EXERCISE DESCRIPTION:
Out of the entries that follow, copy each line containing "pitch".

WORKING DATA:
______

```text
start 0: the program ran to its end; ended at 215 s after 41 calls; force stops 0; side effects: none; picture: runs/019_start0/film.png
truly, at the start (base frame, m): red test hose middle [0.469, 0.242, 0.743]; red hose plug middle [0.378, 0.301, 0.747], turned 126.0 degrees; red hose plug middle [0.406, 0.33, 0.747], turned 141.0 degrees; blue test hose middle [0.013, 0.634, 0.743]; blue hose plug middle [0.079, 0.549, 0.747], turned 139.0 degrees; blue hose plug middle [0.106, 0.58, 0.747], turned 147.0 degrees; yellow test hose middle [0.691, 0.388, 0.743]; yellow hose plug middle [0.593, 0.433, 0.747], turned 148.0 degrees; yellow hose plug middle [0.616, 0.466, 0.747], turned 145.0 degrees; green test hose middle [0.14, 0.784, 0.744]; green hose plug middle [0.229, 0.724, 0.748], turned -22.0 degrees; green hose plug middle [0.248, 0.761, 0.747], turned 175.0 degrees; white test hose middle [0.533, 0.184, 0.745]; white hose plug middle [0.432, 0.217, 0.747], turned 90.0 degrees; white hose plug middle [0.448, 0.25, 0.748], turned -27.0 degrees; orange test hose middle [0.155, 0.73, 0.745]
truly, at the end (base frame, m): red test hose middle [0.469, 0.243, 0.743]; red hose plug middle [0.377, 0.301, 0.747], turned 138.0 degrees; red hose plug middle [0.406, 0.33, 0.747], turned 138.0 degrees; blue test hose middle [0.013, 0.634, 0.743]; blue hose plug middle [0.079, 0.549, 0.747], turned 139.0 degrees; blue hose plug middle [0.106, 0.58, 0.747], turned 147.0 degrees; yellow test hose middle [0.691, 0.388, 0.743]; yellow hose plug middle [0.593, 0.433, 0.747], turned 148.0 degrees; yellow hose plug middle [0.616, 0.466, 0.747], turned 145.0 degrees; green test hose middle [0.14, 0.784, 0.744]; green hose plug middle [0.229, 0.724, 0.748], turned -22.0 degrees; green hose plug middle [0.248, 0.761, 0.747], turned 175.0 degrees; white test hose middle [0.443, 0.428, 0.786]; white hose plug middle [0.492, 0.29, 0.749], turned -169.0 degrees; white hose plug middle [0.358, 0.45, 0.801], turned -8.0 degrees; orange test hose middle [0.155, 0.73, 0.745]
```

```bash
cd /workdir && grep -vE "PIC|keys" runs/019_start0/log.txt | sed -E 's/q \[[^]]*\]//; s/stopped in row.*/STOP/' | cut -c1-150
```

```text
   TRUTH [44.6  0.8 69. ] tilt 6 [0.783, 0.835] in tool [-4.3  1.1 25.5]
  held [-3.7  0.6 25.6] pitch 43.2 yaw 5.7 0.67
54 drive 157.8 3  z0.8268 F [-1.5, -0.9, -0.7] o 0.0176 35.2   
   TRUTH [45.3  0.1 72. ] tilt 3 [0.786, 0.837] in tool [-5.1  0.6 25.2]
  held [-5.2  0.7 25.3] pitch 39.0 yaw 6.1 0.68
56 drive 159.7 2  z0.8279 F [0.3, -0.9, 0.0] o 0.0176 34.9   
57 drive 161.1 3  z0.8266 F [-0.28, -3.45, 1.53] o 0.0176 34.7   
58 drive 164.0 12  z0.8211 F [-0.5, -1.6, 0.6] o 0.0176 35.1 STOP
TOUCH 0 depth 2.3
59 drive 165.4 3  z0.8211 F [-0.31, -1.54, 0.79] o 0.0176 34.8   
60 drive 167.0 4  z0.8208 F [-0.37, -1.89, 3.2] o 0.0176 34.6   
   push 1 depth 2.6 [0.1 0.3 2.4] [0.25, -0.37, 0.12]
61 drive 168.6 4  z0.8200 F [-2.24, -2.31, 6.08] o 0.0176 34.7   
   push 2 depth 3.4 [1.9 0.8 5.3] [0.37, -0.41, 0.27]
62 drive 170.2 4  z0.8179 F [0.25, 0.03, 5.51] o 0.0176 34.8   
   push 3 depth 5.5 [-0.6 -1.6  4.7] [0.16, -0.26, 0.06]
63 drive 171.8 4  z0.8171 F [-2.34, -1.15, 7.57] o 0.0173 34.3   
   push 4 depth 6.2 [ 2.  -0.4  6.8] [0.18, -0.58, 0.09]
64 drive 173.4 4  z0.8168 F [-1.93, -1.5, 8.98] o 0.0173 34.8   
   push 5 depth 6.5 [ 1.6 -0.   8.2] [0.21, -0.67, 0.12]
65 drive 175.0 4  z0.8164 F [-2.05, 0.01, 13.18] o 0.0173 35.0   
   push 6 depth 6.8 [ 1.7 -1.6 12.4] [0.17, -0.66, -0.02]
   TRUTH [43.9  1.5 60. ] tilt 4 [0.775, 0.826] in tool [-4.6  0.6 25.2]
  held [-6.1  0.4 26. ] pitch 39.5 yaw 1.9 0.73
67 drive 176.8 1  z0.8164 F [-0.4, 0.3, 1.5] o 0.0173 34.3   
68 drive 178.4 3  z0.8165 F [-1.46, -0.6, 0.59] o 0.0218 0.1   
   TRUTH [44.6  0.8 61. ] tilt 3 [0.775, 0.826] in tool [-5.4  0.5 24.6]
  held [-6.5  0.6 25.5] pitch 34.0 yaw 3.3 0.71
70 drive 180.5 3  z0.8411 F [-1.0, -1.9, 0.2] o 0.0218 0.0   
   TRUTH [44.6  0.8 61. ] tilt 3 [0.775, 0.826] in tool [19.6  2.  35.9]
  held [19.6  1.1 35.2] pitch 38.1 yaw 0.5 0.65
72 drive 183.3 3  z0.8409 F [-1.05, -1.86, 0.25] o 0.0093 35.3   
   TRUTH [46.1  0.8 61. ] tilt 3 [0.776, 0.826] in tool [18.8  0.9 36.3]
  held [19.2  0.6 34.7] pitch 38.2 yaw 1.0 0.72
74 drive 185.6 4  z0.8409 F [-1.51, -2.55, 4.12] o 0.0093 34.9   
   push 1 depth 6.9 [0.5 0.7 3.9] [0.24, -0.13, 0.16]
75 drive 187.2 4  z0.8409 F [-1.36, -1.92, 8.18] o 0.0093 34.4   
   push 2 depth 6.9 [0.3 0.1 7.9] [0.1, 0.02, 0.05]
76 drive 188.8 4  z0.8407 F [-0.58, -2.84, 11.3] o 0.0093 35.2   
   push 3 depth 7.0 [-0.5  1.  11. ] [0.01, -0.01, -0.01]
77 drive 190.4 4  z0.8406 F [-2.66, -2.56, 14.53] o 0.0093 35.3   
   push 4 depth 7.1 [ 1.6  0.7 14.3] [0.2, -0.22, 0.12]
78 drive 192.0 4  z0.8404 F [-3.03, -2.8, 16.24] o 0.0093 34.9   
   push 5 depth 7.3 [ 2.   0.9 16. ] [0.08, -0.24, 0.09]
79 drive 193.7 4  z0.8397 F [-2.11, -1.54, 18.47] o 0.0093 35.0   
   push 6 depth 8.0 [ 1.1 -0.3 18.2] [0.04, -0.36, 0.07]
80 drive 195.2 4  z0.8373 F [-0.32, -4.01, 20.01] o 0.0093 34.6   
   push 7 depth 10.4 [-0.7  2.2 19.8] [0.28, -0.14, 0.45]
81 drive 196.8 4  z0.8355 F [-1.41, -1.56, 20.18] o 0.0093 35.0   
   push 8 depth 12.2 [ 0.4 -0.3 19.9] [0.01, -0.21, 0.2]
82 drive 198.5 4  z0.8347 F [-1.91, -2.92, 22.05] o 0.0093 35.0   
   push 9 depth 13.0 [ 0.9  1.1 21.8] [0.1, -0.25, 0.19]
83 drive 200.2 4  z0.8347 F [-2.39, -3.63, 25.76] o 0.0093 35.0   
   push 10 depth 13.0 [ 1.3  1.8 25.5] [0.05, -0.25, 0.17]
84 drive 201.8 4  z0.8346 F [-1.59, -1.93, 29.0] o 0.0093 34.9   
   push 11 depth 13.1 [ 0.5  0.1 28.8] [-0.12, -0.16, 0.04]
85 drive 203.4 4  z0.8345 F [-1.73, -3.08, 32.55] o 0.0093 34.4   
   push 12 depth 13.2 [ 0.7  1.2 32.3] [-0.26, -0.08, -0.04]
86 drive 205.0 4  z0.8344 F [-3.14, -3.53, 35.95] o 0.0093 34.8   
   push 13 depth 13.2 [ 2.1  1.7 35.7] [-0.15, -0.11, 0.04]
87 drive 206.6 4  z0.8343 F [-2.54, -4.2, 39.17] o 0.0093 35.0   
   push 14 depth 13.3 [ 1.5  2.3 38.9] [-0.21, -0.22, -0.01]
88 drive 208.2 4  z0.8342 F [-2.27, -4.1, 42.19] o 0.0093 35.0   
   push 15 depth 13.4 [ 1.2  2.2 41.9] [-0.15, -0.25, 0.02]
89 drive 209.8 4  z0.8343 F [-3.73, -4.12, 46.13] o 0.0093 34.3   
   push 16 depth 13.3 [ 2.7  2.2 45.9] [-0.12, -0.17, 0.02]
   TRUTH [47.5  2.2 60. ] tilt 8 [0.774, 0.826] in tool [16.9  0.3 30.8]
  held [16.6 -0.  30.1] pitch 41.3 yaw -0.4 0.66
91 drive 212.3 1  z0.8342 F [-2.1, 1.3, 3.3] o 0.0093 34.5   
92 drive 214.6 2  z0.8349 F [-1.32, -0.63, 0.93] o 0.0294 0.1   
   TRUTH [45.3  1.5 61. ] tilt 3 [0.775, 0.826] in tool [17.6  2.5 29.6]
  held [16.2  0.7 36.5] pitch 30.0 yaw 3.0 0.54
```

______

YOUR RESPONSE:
  held [-3.7  0.6 25.6] pitch 43.2 yaw 5.7 0.67
  held [-5.2  0.7 25.3] pitch 39.0 yaw 6.1 0.68
  held [-6.1  0.4 26. ] pitch 39.5 yaw 1.9 0.73
  held [-6.5  0.6 25.5] pitch 34.0 yaw 3.3 0.71
  held [19.6  1.1 35.2] pitch 38.1 yaw 0.5 0.65
  held [19.2  0.6 34.7] pitch 38.2 yaw 1.0 0.72
  held [16.6 -0.  30.1] pitch 41.3 yaw -0.4 0.66
  held [16.2  0.7 36.5] pitch 30.0 yaw 3.0 0.54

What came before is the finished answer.